Ver a cena se repetir era terrível, eu não acreditava que estivesse naquela situação outra vez. Quando pensei nas missões delas para conseguirem comida, imaginei que seria com outras vítimas, não aquelas... ele.

Loran pelo jeito não tinha partido de vez, não ainda, e cada dia que passava ali era um perigo maior para ele. Mas eu ia garantir que ele sobreviveria a mais essa, nem que fosse a última coisa que eu fizesse.

Tori, Bel e Lara já estavam balançando o navio, mostrando os dentes e incidindo as mãos e as caudas contra a estrutura do casco mais ferozmente do que nunca. Eu fiquei rodeando, esperando vê-lo, porém uma retaliação inesperada dos marinheiros acabou com meu plano de ação antes mesmo que eu começasse.

Três deles arremessaram na água uma grande rede de pesca, que me pegou. Debati-me nas cordas, mas eles fizeram mais força e puxaram a rede para cima. Fui então largada no convés, presa na armadilha como um peixe estúpido.

A embarcação chacoalhava muito por causa das ondas e, sobretudo, das sereias, que não davam um intervalo e eram mais difíceis de capturar do que eu. A maioria dos homens estava mobilizada para conter a ameaça, portanto apenas os três que me apanharam e mais dois que estavam próximos se juntaram ao meu redor para observar a predadora que haviam pescado.

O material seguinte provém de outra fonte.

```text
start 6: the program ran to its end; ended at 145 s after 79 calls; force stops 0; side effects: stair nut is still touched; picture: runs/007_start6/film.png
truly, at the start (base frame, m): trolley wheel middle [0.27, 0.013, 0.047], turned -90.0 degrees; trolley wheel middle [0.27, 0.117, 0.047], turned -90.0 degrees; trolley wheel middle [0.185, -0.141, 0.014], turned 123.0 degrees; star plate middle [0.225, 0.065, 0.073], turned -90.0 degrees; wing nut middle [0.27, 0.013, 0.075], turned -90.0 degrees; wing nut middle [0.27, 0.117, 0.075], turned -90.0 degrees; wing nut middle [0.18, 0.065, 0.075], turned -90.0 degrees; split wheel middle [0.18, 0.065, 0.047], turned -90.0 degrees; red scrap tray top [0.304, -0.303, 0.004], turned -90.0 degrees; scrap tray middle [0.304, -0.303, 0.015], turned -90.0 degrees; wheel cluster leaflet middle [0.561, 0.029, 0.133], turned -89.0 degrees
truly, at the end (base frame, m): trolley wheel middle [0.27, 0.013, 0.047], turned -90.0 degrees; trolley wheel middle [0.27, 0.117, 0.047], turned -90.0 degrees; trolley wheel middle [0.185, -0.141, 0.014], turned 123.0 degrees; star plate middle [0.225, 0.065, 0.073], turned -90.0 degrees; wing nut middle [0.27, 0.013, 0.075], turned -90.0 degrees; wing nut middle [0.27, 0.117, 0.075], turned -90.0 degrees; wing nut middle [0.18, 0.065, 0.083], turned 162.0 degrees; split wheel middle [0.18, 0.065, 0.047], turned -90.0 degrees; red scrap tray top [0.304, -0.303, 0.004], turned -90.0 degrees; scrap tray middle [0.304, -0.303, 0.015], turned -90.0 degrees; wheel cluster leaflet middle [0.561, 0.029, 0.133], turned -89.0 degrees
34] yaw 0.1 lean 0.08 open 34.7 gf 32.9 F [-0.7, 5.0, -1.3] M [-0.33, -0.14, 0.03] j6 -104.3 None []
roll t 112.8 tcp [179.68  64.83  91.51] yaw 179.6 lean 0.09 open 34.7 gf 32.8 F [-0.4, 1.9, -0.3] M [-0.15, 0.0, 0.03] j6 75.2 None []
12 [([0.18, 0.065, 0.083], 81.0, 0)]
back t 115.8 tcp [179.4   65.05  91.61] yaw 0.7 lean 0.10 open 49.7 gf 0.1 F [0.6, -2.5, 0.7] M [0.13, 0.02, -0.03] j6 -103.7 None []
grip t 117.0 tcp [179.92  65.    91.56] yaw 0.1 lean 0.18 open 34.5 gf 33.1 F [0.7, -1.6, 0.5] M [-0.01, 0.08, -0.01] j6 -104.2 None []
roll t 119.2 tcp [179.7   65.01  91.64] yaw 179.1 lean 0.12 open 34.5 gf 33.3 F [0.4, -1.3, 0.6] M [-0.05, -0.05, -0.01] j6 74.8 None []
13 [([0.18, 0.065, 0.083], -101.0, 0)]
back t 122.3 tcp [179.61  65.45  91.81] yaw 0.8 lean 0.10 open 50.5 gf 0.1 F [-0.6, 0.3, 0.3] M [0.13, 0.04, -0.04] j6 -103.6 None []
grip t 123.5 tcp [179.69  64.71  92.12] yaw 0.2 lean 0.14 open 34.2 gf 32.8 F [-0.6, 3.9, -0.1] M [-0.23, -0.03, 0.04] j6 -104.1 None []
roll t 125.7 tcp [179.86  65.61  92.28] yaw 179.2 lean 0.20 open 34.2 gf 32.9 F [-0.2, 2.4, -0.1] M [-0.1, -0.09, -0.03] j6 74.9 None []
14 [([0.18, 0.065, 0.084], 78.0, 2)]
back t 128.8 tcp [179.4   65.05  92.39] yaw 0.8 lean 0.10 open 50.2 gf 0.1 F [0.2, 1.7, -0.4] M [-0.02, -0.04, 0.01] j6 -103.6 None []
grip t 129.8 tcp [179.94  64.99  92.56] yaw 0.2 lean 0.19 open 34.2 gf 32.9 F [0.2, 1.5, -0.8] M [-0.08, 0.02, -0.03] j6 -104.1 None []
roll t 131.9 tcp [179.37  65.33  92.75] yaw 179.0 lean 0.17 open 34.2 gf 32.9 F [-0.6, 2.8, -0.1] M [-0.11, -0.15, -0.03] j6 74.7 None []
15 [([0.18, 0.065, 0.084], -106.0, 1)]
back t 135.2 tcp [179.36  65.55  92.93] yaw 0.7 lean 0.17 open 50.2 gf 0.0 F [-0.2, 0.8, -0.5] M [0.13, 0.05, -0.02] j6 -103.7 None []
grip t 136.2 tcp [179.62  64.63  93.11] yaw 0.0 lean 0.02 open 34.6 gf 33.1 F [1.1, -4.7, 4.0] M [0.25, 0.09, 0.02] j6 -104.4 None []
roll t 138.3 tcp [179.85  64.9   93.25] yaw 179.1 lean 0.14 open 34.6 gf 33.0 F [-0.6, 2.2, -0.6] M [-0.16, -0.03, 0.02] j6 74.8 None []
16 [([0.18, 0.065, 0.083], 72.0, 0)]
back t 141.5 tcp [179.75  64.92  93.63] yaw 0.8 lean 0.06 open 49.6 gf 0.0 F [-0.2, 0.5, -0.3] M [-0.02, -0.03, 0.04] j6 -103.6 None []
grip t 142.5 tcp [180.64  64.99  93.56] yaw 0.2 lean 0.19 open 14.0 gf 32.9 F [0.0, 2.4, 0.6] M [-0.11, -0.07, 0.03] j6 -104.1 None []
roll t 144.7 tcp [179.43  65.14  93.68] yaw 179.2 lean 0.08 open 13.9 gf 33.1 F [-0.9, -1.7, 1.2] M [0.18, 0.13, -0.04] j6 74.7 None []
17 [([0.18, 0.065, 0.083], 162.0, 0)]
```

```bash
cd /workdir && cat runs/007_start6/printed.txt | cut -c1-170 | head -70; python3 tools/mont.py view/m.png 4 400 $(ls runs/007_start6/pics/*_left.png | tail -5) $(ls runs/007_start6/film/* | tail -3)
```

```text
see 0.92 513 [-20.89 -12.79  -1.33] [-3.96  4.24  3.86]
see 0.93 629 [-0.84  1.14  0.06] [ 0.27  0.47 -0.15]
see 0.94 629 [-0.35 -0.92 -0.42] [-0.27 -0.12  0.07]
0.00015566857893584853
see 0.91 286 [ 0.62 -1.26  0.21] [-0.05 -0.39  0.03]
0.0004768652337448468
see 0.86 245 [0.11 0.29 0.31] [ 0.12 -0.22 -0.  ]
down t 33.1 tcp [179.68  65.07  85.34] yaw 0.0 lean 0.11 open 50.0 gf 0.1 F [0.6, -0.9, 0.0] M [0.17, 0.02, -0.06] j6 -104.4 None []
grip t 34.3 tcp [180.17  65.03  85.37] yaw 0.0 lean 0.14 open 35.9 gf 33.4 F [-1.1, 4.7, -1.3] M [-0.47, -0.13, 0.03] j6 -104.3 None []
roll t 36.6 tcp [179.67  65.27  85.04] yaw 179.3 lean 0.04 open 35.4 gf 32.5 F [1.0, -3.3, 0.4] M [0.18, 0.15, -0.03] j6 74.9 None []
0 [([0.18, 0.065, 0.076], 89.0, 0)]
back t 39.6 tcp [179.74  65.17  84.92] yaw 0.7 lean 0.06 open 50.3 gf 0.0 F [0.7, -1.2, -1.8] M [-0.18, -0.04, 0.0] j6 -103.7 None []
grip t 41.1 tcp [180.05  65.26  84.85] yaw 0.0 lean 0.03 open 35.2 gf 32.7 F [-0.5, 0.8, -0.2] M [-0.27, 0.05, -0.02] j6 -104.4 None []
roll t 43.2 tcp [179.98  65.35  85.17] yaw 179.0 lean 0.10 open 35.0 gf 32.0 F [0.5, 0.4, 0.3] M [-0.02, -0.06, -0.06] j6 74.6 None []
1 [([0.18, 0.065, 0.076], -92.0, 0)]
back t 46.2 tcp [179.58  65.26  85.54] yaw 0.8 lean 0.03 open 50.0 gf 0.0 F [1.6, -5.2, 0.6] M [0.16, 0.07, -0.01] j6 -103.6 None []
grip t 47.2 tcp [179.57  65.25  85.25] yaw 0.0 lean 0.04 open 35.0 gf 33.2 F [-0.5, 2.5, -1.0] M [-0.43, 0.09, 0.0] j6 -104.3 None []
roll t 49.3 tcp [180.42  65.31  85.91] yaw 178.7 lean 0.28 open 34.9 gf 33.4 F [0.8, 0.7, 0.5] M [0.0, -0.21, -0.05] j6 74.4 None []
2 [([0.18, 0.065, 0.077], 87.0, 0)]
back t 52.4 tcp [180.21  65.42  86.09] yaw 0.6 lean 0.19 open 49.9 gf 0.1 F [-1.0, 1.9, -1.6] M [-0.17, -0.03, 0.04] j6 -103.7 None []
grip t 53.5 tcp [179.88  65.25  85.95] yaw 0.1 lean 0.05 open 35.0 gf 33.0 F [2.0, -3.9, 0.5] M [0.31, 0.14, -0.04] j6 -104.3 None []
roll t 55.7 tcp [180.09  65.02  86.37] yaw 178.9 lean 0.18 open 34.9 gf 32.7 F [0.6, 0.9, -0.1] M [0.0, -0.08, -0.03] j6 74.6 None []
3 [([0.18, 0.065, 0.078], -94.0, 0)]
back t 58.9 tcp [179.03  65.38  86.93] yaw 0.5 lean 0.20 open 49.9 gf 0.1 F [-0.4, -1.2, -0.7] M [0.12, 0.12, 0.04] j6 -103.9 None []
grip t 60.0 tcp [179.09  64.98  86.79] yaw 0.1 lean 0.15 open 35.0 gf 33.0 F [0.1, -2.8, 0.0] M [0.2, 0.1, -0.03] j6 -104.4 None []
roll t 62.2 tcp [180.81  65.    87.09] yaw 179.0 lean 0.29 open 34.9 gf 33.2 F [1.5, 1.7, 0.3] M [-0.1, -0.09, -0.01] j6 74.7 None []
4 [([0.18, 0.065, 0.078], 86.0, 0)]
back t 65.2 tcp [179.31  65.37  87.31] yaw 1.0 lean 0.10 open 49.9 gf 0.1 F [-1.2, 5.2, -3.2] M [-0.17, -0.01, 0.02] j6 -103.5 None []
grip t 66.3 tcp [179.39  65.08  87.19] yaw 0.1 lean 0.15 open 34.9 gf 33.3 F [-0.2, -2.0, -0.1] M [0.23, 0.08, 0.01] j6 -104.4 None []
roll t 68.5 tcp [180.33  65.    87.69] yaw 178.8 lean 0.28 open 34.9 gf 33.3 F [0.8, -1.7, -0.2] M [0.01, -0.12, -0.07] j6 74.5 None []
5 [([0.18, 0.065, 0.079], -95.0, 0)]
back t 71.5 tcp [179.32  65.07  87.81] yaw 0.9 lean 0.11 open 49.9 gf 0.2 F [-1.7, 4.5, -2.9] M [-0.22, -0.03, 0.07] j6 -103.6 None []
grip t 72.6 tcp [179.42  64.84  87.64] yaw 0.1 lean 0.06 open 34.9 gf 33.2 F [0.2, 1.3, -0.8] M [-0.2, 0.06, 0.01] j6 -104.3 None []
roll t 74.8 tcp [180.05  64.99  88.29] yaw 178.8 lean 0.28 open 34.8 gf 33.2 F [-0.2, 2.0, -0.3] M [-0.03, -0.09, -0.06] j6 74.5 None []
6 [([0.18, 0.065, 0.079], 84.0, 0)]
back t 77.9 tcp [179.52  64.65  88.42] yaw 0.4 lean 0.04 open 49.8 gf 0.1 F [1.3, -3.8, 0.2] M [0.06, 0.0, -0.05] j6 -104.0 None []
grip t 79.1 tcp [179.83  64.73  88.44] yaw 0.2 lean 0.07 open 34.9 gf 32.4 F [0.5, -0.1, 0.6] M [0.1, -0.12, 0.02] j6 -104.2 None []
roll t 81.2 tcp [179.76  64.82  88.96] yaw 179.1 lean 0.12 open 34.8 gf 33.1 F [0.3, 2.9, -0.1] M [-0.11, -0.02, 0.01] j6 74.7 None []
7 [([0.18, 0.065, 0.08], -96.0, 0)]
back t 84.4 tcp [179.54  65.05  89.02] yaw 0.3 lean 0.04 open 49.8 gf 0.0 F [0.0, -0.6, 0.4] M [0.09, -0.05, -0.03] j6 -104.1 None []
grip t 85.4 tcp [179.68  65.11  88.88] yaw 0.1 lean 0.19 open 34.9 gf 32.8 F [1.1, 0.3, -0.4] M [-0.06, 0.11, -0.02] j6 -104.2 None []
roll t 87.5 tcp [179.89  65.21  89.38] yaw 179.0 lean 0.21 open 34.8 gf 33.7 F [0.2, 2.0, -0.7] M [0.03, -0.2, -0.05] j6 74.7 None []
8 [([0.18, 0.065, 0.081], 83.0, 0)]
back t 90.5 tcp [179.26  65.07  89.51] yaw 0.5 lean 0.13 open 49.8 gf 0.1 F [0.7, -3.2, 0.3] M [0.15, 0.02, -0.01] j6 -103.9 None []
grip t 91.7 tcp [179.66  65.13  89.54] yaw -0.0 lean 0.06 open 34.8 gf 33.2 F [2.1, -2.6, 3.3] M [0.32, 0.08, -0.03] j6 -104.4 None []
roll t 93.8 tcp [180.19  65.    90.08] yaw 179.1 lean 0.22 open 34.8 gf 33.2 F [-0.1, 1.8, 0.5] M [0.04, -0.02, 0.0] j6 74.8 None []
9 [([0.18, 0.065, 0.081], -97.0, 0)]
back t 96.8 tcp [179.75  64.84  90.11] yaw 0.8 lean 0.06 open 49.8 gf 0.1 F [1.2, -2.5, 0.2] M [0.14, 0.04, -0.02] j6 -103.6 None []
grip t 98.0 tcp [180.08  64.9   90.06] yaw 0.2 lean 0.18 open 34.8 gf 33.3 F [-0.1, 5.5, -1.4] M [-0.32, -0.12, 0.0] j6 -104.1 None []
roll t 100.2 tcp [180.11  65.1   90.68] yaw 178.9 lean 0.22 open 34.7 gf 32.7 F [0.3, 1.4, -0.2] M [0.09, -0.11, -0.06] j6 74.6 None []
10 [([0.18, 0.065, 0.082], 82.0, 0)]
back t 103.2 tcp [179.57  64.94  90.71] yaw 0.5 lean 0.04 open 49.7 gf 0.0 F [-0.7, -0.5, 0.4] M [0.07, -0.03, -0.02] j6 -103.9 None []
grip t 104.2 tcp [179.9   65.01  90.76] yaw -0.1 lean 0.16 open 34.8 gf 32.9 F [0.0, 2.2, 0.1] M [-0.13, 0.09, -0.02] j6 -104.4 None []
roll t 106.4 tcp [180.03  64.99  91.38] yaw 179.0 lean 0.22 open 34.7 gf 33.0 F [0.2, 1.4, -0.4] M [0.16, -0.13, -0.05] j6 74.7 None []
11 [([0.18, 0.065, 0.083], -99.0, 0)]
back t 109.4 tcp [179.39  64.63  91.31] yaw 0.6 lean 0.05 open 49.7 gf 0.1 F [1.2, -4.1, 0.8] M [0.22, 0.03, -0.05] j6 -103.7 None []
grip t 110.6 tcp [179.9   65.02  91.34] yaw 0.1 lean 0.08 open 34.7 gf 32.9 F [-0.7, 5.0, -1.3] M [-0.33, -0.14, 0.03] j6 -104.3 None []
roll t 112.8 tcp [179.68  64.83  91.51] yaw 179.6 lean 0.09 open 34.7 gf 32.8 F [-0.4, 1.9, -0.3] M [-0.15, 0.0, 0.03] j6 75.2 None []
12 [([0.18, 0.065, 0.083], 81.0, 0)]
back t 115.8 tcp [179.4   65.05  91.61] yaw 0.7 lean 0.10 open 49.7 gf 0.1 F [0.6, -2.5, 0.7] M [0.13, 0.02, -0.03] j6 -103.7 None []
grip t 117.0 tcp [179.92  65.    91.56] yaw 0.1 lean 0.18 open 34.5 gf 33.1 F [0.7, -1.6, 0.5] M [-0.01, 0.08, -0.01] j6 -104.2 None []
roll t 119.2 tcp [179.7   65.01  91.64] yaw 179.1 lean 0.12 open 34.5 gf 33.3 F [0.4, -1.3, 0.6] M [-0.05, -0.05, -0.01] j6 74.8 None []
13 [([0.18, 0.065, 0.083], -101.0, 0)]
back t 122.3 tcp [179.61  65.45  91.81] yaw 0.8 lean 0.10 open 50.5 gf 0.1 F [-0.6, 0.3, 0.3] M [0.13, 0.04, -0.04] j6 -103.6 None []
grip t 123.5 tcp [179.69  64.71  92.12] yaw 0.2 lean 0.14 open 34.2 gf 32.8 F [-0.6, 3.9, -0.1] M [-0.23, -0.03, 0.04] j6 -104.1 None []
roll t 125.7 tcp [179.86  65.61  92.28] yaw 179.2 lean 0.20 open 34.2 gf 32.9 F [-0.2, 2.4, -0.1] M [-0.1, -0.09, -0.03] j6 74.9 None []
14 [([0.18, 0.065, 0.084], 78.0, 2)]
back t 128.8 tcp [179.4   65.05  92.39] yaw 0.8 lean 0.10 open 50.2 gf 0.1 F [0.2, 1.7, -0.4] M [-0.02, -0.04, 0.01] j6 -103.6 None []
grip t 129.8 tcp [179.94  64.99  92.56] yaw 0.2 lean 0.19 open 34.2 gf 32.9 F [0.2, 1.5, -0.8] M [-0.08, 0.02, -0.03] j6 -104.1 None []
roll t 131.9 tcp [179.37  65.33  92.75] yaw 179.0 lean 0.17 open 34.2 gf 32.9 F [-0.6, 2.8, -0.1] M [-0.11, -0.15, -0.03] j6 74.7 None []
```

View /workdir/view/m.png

Loran apareceu, abrindo caminho.

– O que foi que...?

E ele me reconheceu. Seu rosto ficou pálido. Em seguida seus olhos se arregalaram ao máximo e ele botou a mão no peito, ao ver minha cauda se transformar de volta em pernas.

– Agnes!

E então eu estava pelada em meio a vários homens.

Loran correu para mim e se agachou para me desembolar da rede, em seguida tirou seu casaco e cobriu-me com ele. Suas mãos seguraram meu rosto, voltando-me para si, enquanto me avaliava confuso e preocupado.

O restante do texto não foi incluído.